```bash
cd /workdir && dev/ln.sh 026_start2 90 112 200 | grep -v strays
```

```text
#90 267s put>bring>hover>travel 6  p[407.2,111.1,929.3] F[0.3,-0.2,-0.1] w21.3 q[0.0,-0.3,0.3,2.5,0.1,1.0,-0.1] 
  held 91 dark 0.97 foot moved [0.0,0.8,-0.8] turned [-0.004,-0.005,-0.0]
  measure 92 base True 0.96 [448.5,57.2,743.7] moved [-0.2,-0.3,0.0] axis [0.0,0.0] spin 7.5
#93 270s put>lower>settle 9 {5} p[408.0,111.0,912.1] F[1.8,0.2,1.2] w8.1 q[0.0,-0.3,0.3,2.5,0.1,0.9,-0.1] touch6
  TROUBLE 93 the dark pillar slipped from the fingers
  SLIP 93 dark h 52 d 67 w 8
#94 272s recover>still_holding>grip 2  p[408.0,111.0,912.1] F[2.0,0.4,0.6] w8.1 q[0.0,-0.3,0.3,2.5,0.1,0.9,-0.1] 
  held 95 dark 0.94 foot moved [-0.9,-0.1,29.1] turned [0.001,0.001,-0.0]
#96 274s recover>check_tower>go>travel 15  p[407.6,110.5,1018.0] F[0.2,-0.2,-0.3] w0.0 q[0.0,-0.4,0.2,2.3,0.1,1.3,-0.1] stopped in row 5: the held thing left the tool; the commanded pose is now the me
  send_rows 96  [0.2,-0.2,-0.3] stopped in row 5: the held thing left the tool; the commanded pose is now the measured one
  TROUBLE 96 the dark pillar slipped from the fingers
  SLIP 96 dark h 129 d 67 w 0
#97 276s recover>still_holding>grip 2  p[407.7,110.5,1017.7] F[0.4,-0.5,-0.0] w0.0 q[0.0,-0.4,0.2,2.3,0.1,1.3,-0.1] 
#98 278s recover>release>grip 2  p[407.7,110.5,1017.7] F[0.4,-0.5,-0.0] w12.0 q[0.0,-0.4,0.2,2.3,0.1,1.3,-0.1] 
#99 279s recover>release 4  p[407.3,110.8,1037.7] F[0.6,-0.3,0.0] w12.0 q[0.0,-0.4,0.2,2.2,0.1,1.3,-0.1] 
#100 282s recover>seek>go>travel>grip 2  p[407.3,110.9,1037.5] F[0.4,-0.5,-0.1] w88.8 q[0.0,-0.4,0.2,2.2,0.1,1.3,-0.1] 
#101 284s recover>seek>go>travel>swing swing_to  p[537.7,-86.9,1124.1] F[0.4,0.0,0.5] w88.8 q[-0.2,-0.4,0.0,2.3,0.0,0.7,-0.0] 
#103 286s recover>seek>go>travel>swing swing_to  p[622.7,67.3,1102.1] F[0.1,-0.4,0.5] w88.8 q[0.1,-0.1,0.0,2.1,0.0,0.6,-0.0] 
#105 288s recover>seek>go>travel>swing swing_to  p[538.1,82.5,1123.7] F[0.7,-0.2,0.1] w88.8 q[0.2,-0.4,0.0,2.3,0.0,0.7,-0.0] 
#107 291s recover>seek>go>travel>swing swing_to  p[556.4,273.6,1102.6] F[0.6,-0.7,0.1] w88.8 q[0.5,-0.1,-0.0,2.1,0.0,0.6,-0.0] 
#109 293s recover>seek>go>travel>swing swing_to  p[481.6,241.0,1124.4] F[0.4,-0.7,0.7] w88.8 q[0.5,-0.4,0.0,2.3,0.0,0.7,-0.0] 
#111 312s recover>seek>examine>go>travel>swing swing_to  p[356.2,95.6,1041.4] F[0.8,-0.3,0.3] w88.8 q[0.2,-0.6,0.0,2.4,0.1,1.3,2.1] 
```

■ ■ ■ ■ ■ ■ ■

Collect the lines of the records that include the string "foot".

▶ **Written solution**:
  held 91 dark 0.97 foot moved [0.0,0.8,-0.8] turned [-0.004,-0.005,-0.0]
  held 95 dark 0.94 foot moved [-0.9,-0.1,29.1] turned [0.001,0.001,-0.0]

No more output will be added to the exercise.